La souveraineté populaire à l’épreuve de la représentation

 

BELGIQUE : UNE DÉMOCRATIE PARTICIPATIVE VÉRITABLE ET SINCÈRE ?

 

L’héritage de la Grèce antique occupe une place décisive dans la formation de la pensée politique occidentale. À travers le modèle de la Polis, c’est-à-dire de la Cité, se dessine une conception du pouvoir fondée sur l’organisation collective de la vie commune et sur la définition du rôle de citoyen. La démocratie athénienne s’est ainsi construite autour de trois principes qui, loin d’être de simples notions institutionnelles, expriment une exigence politique radicale : faire du peuple un acteur légitime de la décision publique.

-        Isonomia : Egalité civique

-        Parrhèsia : Franc-parler ; courage de dire le vrai

-        Isêgoria : Egalité du droit à la prise de parole 

Toutefois, cet héritage démocratique demeure traversé par une tension essentielle. D’un côté, il affirme la possibilité pour les citoyens de participer à la définition du juste ; de l’autre, il suscite très tôt une méfiance philosophique à l’égard du jugement collectif. C’est précisément cette contradiction que permet d’examiner la pensée platonicienne, notamment dans l’une de ses œuvres majeures, « Politeia », terme signifiant littéralement « la chose publique » (latin : Res Publica) ou « la constitution », mais plus couramment traduit par « La République ».

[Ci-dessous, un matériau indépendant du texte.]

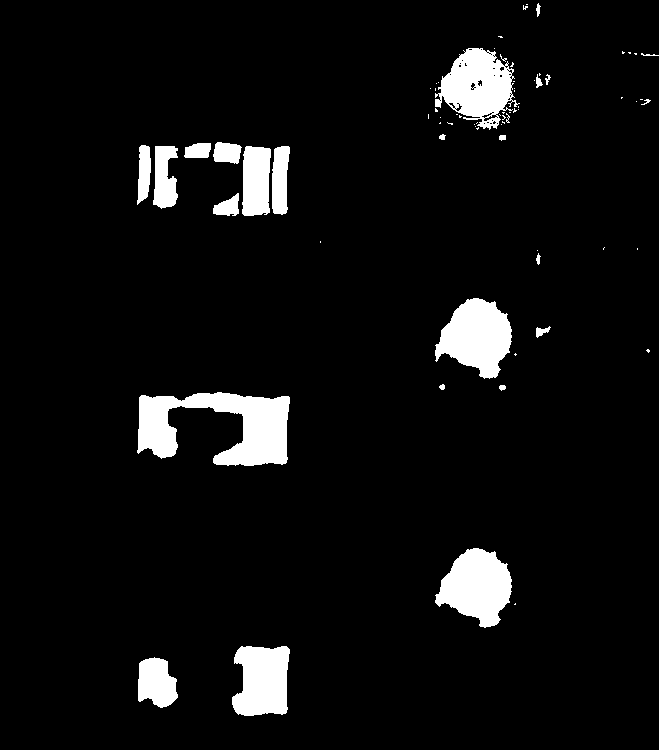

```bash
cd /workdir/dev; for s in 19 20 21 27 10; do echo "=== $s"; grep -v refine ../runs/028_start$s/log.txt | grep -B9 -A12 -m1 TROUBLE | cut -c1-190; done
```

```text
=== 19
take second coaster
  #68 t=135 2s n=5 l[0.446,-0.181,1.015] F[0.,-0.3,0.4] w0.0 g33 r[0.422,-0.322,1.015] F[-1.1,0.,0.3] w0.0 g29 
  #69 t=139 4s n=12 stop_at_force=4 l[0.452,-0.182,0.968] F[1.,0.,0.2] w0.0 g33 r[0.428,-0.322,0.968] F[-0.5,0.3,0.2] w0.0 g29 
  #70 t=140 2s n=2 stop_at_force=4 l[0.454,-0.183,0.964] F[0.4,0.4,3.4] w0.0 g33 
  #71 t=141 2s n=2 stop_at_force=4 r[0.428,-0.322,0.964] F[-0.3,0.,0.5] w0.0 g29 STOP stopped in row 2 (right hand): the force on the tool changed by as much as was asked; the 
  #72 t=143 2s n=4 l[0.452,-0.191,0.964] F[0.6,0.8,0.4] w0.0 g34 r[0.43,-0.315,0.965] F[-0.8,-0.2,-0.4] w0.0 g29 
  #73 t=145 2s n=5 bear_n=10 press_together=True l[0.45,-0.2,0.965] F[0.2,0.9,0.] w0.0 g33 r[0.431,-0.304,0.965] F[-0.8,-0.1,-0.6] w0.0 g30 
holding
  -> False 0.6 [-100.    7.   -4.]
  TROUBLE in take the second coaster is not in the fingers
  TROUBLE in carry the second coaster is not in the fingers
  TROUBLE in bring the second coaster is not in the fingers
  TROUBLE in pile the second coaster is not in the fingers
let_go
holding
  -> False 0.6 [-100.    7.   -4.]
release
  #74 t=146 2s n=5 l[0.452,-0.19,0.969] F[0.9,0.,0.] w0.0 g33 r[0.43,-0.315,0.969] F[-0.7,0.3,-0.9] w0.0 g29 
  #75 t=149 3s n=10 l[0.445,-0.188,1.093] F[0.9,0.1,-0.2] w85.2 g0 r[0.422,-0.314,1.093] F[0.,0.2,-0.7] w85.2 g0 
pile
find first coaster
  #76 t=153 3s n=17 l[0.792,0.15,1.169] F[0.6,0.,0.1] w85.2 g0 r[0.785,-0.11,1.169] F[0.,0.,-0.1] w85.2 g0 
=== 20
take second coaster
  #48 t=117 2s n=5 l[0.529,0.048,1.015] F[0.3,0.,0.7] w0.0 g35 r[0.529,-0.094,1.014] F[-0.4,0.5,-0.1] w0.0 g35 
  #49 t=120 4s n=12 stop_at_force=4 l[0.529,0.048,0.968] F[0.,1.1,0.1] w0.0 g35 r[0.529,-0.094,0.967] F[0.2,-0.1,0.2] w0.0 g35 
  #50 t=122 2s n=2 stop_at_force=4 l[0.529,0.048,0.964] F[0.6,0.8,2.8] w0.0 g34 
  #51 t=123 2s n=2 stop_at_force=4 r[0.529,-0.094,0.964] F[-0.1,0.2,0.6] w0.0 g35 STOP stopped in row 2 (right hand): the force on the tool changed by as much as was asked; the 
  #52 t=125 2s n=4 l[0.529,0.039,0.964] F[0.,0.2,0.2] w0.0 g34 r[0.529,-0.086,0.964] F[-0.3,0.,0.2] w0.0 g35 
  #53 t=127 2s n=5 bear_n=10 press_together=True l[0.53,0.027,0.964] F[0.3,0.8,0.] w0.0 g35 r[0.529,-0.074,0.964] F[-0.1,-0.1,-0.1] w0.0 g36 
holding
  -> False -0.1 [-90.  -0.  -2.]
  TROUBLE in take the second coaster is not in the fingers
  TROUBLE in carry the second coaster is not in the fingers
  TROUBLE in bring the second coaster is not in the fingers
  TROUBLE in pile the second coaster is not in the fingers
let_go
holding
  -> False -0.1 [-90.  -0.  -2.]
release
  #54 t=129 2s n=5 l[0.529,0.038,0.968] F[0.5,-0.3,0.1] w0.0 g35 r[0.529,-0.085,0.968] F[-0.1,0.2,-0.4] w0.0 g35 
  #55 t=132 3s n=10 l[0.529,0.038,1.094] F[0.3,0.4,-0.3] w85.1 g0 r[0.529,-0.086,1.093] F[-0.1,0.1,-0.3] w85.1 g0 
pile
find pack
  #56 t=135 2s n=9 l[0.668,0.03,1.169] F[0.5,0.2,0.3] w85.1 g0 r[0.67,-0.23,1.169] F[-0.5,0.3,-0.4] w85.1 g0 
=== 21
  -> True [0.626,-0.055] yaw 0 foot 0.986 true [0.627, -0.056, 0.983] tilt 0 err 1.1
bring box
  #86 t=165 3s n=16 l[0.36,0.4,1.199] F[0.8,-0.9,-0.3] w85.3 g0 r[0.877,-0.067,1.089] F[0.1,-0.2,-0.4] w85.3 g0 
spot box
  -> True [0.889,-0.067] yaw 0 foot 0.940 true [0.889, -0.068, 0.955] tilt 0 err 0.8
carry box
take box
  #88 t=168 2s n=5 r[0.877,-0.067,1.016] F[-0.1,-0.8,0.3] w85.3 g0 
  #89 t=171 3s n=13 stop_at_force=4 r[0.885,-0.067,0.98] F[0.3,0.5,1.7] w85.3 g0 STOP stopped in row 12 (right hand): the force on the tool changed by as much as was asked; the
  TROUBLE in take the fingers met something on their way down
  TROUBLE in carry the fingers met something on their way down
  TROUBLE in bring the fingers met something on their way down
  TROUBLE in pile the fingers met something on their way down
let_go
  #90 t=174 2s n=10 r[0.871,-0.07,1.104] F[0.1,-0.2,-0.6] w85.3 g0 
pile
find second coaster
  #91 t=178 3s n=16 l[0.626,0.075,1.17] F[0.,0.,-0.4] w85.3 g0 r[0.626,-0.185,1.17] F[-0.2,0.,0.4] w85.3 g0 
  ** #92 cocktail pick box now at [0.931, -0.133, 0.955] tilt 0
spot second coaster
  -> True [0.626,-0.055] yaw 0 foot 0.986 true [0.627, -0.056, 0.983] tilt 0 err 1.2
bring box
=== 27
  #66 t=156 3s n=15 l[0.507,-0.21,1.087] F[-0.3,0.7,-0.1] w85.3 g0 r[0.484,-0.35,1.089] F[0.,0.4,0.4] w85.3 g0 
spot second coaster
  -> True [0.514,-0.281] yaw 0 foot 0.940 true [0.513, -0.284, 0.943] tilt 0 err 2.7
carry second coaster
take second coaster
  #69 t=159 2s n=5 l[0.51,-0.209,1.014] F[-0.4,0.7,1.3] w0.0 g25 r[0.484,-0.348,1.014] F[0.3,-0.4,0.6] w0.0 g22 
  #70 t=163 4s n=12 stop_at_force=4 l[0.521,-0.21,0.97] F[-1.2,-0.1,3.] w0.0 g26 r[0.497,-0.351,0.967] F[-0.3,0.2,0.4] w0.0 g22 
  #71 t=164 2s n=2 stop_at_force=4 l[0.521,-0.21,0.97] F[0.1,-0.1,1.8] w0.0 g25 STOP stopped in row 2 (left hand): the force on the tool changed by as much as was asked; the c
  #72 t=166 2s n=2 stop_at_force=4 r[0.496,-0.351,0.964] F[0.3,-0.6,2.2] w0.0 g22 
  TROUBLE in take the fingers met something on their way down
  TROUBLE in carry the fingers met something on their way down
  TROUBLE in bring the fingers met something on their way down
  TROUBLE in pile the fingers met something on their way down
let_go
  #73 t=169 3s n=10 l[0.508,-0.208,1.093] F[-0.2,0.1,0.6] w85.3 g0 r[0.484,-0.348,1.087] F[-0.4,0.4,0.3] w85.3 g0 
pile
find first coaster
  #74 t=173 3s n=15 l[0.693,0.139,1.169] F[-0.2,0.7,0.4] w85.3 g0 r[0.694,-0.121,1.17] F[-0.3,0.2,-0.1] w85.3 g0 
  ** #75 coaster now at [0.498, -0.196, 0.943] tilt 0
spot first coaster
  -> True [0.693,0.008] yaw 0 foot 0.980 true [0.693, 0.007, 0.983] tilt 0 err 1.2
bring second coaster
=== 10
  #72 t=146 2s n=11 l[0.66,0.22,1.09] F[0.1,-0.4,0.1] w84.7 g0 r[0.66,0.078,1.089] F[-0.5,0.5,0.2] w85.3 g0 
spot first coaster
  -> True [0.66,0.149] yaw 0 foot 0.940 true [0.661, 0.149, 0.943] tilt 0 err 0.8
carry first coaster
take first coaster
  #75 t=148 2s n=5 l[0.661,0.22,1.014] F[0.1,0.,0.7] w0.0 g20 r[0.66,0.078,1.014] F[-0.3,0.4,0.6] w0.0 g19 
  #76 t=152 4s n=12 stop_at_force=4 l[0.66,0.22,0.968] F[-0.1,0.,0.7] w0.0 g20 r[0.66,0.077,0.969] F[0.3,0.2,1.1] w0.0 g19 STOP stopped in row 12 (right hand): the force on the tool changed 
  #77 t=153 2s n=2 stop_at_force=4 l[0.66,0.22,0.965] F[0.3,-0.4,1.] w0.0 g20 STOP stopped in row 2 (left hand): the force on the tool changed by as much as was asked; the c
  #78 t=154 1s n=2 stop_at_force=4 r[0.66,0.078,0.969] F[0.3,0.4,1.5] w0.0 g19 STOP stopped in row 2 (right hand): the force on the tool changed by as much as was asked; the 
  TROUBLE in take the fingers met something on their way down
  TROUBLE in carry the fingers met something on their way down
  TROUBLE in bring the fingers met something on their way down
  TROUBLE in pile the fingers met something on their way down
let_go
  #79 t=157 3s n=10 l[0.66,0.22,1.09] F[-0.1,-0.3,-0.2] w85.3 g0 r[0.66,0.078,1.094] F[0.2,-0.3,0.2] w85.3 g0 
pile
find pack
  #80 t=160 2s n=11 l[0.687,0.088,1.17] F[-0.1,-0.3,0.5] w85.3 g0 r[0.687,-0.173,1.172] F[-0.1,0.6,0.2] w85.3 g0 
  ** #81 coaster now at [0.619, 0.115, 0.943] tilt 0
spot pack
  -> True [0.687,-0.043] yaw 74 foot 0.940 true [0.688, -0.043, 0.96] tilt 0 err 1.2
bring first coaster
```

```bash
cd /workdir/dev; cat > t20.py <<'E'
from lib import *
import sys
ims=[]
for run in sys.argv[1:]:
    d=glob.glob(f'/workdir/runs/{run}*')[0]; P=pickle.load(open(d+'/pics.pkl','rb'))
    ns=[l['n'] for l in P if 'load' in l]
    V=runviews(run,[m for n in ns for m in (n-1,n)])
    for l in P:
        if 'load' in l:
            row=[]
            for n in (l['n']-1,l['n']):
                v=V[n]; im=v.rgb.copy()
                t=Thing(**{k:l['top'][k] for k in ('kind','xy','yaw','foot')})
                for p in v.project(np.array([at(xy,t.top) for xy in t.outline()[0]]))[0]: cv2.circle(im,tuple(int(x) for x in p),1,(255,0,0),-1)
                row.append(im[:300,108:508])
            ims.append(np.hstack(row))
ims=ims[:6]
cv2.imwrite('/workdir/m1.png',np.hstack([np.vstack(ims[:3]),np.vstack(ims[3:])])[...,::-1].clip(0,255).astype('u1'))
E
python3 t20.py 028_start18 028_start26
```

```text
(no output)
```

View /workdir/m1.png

Dans cette œuvre, l’allégorie de la Caverne ne constitue pas seulement une image destinée à illustrer l’accès difficile à la vérité ; elle engage aussi une critique profonde de la démocratie. En affirmant que seuls certains esprits peuvent s’arracher au monde des apparences pour contempler la vérité, Platon déplace la source de la légitimité politique : celle-ci ne réside plus dans la participation du plus grand nombre, référence familière aux Athéniens du Ve siècle avant notre ère1, mais dans la connaissance supposée supérieure d’une Elite. Dès lors, la figure du philosophe-roi apparaît comme l’expression d’un idéal aristocratique du pouvoir, où gouverner revient moins à représenter le peuple qu’à le conduire malgré lui. La pensée platonicienne révèle ainsi une critique décisive de la souveraineté populaire : elle suppose que le peuple, livré à l’opinion et aux apparences, ne pourrait accéder seul au bien, au beau et au juste.

 

Poster, Affiche platon philosophie allégorie de la caverne, 40x33.7 cm

- Allégorie de la Caverne -

 

Or, cette idée d’acrasie (acrasia), entendue comme « impuissance du peuple à se gouverner lui-même », ne peut être acceptée sans examen critique. En faisant de l’ignorance populaire un argument en faveur du gouvernement des meilleurs, elle risque de transformer une exigence de vérité en justification de la domination politique. L’histoire moderne conteste précisément cette prétention, en particulier à partir de la séquence révolutionnaire ouverte à la fin du XVIIe siècle par la « Glorieuse Révolution » anglaise de 1688-1689. Si cette rupture marque un moment décisif dans la limitation du pouvoir monarchique, elle annonce surtout une remise en cause plus profonde de l’idée selon laquelle le peuple devrait demeurer sous la tutelle d’une élite chargée de penser et de décider à sa place. Dans cette perspective, les révoltes et révolutions qui se succèdent en Europe jusqu’à la Grande Révolution Française de 1789, témoignent d’un déplacement majeur : la capacité politique du peuple n’apparaît plus comme une menace pour l’ordre établi, mais comme le principe même d’une souveraineté renouvelée.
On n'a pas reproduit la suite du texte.